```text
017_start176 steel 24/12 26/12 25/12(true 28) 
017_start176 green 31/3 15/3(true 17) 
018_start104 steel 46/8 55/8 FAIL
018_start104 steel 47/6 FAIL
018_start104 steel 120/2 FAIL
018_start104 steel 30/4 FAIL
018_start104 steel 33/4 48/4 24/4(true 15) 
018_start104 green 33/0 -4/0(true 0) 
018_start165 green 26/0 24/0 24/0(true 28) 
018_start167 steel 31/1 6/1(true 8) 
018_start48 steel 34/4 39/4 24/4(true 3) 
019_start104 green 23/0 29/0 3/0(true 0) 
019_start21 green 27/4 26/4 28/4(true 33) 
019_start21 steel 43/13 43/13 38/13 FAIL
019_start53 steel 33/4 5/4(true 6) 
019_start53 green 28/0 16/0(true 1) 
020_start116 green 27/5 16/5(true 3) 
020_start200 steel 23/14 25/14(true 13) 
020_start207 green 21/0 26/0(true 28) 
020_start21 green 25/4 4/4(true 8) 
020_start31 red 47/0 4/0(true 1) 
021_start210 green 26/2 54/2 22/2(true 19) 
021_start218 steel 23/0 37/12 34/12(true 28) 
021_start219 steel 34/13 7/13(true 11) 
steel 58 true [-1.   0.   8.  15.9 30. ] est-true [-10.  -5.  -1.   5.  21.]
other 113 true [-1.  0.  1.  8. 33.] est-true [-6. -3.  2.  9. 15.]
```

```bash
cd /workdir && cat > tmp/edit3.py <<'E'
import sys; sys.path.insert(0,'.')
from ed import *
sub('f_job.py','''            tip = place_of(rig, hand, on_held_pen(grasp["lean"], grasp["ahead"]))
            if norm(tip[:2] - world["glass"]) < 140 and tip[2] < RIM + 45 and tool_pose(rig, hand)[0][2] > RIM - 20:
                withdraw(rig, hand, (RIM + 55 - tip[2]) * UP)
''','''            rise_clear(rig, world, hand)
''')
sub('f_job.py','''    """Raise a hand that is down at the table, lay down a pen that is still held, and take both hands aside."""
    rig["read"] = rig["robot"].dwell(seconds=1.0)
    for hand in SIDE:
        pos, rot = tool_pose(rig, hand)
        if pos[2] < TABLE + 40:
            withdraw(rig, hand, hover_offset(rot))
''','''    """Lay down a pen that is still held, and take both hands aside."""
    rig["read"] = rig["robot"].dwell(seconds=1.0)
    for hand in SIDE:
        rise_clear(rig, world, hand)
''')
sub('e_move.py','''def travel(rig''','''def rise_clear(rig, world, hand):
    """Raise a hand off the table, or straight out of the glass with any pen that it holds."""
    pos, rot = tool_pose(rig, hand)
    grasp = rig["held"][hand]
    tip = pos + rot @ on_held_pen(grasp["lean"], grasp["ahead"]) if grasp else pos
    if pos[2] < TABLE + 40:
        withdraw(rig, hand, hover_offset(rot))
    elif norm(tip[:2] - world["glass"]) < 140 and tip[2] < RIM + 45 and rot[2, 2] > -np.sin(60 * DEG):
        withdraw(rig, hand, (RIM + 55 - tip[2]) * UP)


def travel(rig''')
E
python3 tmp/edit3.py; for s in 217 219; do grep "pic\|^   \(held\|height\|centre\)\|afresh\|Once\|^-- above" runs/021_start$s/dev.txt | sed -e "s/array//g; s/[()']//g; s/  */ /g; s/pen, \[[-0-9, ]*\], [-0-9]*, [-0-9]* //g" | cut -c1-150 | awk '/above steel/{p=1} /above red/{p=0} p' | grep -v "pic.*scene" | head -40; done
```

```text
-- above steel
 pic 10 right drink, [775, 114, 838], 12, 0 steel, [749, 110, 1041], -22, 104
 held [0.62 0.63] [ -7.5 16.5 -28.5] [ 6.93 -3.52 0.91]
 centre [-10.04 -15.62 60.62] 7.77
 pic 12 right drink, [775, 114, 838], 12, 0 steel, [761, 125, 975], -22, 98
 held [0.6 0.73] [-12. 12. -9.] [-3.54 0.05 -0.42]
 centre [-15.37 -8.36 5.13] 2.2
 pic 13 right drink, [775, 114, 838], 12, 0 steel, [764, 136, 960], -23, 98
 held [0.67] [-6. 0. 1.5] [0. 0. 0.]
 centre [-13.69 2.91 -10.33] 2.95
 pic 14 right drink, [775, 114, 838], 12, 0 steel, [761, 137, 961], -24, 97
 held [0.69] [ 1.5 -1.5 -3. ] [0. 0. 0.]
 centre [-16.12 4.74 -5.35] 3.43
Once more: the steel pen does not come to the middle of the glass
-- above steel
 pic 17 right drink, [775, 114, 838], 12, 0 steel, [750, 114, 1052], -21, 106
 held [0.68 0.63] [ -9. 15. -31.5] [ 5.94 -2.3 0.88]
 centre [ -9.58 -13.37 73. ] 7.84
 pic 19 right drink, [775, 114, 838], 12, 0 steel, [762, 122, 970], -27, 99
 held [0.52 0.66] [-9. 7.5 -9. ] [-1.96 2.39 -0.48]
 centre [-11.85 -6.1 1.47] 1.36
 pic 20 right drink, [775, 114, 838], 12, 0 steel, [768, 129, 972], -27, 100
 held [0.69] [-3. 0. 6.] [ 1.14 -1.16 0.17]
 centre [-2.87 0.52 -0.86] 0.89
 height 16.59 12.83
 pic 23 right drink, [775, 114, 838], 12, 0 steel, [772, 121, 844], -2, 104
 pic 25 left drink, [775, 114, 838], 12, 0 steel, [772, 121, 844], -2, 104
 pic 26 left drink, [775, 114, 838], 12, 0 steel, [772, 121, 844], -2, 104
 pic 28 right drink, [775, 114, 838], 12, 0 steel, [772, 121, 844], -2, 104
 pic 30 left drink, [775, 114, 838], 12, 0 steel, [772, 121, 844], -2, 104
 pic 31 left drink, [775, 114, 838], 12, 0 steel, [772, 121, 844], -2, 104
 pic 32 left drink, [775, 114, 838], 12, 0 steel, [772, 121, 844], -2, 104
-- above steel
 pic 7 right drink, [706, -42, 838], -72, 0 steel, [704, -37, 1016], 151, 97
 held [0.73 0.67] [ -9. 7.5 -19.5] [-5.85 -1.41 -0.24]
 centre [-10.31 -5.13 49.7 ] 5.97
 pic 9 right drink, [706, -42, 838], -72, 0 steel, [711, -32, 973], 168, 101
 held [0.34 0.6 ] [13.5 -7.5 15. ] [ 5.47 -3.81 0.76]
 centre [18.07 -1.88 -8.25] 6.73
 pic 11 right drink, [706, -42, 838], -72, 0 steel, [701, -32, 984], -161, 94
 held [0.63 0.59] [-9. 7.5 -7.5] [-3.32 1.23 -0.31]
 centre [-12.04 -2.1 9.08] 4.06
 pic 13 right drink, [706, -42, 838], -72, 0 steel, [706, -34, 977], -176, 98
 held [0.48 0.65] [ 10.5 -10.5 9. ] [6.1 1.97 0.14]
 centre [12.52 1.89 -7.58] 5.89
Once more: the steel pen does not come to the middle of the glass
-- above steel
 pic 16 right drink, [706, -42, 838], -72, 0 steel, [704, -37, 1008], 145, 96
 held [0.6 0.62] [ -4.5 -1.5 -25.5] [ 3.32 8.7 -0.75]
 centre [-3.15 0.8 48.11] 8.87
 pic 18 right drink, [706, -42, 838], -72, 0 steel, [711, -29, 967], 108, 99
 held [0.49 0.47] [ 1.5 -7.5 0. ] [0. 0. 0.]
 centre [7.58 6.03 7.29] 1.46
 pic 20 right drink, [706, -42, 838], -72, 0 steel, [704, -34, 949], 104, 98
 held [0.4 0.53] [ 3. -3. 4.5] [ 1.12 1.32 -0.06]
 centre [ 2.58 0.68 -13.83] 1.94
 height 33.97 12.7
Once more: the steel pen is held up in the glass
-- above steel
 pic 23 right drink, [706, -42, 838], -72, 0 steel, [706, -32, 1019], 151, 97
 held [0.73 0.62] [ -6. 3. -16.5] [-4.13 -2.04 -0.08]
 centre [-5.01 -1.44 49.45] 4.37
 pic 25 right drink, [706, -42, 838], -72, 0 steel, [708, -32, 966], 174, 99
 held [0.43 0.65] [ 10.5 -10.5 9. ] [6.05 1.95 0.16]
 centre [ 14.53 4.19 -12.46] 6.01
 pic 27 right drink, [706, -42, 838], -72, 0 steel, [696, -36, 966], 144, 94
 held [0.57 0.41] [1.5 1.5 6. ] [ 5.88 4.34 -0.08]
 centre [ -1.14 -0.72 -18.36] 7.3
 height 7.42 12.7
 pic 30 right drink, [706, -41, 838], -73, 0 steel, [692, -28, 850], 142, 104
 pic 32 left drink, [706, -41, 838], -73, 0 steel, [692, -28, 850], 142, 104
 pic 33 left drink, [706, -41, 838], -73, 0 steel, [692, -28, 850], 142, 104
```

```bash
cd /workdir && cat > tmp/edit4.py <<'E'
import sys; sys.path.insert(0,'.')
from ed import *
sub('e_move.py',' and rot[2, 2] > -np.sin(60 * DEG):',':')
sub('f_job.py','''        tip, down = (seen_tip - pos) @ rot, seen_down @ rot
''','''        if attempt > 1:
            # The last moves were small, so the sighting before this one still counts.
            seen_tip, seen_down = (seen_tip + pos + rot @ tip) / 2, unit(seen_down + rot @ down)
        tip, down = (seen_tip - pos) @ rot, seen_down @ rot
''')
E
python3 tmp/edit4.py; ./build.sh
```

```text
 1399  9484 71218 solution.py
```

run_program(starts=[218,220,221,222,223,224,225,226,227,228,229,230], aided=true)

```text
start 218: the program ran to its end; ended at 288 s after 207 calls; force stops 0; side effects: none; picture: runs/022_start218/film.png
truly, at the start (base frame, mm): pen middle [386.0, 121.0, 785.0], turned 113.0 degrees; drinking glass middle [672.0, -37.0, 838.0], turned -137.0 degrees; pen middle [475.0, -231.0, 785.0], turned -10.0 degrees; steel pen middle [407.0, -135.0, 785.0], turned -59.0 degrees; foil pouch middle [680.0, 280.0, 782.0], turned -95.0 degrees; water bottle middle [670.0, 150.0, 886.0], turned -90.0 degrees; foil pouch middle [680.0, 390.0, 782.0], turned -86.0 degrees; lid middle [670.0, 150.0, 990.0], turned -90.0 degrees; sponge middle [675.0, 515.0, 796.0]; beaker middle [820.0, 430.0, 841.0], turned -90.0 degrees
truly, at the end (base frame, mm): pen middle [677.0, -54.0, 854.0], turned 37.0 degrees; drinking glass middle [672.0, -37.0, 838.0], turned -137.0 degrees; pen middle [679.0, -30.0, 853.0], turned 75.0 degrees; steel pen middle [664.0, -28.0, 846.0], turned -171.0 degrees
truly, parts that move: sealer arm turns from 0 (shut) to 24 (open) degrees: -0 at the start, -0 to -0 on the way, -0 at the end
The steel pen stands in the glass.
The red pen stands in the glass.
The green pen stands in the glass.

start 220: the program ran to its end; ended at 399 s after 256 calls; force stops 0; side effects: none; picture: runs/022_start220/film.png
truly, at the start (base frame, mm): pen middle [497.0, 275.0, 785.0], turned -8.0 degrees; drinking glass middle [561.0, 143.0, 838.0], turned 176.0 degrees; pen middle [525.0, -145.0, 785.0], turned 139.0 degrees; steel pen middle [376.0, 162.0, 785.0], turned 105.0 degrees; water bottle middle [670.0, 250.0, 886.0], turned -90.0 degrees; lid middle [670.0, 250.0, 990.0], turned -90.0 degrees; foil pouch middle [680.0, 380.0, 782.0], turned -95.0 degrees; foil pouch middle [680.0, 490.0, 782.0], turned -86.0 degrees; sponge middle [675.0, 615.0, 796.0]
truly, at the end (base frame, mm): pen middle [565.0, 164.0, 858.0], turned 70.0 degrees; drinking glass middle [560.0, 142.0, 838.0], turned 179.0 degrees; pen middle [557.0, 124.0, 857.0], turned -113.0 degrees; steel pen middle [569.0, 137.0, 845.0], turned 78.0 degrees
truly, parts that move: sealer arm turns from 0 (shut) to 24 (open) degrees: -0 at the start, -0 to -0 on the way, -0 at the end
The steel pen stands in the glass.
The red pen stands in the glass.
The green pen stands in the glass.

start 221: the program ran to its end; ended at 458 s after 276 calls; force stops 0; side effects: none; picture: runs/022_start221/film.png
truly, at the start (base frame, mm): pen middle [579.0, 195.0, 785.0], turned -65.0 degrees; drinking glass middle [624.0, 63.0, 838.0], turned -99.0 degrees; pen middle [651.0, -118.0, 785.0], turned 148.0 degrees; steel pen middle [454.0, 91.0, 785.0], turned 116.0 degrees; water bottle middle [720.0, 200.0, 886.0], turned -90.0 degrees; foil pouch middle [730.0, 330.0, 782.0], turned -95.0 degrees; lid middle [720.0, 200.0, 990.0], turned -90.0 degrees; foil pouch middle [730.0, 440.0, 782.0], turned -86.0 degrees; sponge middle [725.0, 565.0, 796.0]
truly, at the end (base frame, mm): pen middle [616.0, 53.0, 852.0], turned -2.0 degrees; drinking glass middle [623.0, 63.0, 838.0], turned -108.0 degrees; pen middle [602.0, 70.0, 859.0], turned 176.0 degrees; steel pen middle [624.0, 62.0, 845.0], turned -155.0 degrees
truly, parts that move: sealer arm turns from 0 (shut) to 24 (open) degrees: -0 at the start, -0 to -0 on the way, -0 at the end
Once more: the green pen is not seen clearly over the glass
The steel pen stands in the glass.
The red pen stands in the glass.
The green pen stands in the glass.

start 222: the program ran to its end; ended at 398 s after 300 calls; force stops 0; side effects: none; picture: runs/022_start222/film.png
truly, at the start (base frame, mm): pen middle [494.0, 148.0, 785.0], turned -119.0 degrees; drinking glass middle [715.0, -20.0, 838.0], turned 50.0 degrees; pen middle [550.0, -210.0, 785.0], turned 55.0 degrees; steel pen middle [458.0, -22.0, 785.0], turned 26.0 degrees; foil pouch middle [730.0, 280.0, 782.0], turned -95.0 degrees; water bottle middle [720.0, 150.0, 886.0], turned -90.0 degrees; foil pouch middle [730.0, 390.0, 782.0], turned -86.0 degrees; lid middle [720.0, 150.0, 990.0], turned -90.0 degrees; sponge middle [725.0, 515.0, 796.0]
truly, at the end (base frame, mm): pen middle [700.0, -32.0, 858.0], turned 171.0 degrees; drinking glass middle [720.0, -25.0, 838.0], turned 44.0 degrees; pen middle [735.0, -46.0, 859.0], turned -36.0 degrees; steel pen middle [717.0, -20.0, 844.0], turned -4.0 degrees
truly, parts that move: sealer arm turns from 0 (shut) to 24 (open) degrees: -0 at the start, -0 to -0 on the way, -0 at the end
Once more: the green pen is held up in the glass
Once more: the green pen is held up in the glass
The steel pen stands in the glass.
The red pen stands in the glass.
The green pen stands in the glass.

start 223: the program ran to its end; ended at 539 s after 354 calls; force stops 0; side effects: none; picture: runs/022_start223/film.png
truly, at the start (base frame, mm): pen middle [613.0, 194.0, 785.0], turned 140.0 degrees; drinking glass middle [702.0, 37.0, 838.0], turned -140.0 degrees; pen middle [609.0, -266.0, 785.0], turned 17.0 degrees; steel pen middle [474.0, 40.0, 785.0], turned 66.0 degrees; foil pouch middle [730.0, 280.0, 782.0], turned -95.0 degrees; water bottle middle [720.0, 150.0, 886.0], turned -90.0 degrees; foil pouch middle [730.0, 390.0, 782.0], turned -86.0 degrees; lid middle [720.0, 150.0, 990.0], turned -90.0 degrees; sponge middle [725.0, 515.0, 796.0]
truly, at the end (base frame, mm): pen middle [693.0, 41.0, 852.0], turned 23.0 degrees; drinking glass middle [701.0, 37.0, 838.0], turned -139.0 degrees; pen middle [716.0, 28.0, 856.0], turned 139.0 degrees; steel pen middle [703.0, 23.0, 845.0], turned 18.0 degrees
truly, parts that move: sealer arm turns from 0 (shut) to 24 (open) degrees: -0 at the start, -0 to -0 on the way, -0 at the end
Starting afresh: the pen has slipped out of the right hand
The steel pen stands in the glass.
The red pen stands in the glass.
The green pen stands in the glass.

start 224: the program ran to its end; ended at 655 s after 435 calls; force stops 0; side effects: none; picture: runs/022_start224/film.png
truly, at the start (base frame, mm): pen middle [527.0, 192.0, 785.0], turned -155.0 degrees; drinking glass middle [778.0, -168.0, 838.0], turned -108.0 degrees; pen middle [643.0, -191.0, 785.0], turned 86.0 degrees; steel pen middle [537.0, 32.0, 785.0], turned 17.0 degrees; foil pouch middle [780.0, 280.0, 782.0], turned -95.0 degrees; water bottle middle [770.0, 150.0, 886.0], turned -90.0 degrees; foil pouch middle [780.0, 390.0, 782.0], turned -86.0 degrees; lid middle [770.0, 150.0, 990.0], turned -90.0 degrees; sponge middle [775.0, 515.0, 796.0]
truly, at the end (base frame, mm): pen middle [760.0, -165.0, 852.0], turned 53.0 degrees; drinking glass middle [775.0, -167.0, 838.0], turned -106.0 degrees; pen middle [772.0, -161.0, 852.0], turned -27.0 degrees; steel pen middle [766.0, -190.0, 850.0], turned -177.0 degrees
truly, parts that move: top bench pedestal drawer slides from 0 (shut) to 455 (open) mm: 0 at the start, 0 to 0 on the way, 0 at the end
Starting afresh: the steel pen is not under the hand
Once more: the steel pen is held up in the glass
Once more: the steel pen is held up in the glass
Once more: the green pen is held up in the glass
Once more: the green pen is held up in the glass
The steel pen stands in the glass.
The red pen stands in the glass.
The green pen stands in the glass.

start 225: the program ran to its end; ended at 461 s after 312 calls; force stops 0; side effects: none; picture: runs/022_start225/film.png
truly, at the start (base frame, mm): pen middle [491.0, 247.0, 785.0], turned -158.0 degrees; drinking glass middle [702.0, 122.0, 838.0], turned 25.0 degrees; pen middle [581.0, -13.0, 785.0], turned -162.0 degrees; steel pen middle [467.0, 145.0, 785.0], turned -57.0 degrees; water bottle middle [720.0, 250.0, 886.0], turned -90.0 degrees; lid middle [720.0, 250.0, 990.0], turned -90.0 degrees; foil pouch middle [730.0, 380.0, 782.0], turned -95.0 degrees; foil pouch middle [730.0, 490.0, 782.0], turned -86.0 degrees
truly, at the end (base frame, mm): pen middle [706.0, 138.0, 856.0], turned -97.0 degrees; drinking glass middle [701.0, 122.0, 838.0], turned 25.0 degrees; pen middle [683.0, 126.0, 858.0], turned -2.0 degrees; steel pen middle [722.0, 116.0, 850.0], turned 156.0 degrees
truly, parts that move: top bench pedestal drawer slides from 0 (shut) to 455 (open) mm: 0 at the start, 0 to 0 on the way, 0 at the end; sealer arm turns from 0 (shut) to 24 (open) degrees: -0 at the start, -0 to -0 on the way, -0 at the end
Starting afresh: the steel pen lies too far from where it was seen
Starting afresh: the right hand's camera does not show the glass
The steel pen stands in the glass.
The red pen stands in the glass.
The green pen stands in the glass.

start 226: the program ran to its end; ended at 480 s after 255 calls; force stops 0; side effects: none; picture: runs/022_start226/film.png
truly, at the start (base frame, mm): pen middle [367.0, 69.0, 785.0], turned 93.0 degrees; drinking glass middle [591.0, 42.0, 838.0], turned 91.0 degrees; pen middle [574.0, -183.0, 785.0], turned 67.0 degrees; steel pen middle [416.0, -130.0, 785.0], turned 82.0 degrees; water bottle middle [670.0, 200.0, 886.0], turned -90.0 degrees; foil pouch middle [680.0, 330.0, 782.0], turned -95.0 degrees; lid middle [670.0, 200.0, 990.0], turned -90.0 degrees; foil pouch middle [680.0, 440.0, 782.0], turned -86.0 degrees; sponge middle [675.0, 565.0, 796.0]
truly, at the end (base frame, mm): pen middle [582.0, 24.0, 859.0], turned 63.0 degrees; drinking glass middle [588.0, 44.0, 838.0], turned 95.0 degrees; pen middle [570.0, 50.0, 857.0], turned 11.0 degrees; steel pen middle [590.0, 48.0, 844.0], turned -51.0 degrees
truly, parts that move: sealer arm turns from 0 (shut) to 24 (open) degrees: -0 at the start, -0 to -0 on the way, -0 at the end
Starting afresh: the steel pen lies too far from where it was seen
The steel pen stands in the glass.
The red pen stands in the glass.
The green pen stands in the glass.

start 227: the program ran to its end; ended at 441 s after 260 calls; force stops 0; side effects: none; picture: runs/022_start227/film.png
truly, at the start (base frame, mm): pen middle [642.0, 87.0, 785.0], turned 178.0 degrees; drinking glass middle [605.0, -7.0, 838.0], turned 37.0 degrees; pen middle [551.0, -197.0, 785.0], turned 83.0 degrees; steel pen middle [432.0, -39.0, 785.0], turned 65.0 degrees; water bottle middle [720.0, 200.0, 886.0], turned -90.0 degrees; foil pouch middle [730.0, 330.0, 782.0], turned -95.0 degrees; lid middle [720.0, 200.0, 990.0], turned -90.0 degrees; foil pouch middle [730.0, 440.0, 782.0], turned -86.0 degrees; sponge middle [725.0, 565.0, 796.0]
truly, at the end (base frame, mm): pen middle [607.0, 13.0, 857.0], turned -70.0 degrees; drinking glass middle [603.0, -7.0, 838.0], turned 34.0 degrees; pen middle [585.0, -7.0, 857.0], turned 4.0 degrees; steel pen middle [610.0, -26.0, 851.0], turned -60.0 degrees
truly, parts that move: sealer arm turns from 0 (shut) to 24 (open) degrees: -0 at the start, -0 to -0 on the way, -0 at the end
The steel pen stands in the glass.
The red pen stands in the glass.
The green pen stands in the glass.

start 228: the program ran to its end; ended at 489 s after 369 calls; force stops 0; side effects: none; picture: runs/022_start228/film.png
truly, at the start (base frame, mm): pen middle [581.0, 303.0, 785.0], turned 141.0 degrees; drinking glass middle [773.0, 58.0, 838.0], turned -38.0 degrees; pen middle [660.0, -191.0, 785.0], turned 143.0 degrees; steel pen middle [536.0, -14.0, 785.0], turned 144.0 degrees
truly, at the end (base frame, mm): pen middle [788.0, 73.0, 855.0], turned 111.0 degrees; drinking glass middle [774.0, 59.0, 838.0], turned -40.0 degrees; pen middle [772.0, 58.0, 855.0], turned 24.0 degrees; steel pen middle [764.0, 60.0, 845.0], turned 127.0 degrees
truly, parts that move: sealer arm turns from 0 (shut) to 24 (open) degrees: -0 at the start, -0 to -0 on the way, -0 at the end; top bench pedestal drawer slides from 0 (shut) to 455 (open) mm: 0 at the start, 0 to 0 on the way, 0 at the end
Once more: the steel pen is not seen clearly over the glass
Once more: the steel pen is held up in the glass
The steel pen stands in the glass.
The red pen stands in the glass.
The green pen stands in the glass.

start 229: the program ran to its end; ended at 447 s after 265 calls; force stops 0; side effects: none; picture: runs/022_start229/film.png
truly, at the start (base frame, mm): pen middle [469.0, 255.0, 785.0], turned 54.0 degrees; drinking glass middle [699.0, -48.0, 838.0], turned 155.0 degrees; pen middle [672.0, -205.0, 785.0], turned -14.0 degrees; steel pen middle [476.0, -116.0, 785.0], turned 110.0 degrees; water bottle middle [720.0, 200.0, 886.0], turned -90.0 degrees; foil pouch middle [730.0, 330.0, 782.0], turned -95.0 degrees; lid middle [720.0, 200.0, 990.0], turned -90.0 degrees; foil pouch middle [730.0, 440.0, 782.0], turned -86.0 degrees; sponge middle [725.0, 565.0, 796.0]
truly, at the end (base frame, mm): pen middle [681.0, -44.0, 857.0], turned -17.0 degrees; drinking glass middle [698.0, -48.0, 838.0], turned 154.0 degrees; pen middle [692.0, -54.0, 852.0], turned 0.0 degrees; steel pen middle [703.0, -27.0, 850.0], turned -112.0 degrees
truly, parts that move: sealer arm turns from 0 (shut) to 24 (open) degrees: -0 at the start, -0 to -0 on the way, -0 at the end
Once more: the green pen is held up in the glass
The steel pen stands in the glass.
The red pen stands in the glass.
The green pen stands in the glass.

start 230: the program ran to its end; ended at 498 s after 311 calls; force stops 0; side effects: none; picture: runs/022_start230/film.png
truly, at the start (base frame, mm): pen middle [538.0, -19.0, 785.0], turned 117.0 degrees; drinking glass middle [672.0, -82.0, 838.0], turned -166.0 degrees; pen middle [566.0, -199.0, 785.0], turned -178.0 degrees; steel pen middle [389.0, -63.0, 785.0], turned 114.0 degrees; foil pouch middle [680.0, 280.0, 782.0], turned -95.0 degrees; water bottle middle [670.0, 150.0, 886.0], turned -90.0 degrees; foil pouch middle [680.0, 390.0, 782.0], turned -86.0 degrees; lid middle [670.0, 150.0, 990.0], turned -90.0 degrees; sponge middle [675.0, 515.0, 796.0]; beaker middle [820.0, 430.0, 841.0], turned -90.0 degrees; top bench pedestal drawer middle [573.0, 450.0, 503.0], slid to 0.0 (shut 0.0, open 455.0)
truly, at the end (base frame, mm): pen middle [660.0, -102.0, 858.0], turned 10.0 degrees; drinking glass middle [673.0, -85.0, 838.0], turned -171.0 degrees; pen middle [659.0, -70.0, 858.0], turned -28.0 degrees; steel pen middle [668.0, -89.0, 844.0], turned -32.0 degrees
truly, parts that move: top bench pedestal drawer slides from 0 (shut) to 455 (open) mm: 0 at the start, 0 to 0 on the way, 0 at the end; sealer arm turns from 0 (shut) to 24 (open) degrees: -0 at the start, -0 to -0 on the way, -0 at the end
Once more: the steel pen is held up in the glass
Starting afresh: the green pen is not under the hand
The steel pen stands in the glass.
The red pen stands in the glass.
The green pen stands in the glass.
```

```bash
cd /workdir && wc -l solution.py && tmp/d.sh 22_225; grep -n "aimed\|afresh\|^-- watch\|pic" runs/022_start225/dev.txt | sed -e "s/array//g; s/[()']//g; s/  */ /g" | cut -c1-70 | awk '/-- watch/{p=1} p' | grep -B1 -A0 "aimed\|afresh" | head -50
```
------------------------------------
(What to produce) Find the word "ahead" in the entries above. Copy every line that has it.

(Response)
sub('f_job.py','''            tip = place_of(rig, hand, on_held_pen(grasp["lean"], grasp["ahead"]))
    tip = pos + rot @ on_held_pen(grasp["lean"], grasp["ahead"]) if grasp else pos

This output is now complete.